The true cost of a cyber breach

All too often, implementing cybersecurity measures comes down to a simple question for many organisations: “This solution will cost us £x, but how much would a cyber breach really cost us? Is it financially worth it?”. This reasoning is completely understandable – after all, building a business case is imperative for any new venture, technology, or service that an organisation looks to implement to ensure return on investment.  

But when it comes to cybersecurity, it gets a little bit trickier, as it is sometimes hard to articulate what the actual financial implications of a breach would be for your organisation. Researching online, you’ll find many different reports claiming to have worked out the “true cost” of a cyber breach.

Take for example the IBM Cost of a Data Breach Report 2023. For an organisation of <500 employees, they reported the average cost of a cyber breach in 2023 being $3.31m.

If you compare this to the UK Cyber Breaches Survey 2023, their reported average cost to a medium-large business in 2023 was around £15.8k.

These two reports, aiming to achieve the same outcome, have arrived at significantly different results! It is worth noting that both surveys were run against very different datasets; the IBM report surveyed around 550 global organisations of various (but assumed larger) sizes known to have suffered a material breach. The UK Gov survey targeted around 2,250 UK organisations of which over half were micro (<10 employees) businesses and only 32% of surveyed organisations actually experienced a cyber breach.

The problem is, a cyber breach can take many different forms, and the more serious the breach, the more damage it can cause to your organisation.
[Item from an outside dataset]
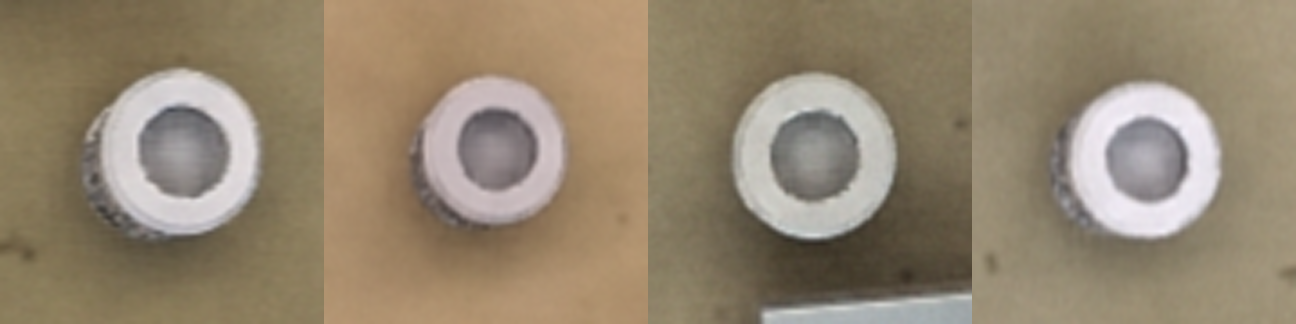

For example, a phishing attack resulting in the breach of a finance employee’s email account to intercept invoices going out to clients might result in the loss of a few hundred pounds, or several thousand pounds, depending on what services you are providing.

ramsac phishing blog

A ransomware attack which results in the encryption of critical business data might only result in a day of interruption if the organisation is cloud based and has segregated backups but could result in days or weeks of interruptions if the organisation has a complex IT estate or a lack of suitable backups.

Despite it being difficult to identify a simple or generic cost of a cyber breach, it is worth exploring what the impact of different types of breaches could be and assess these against your particular organisation to help articulate the potential costs.

What are some of the potential impacts of a cyber breach?

Data Loss

Includes the theft or destruction of:

  • Customer PII – sensitive records that uniquely identify a customer, e.g. a payment system record with the customer’s name and credit card details.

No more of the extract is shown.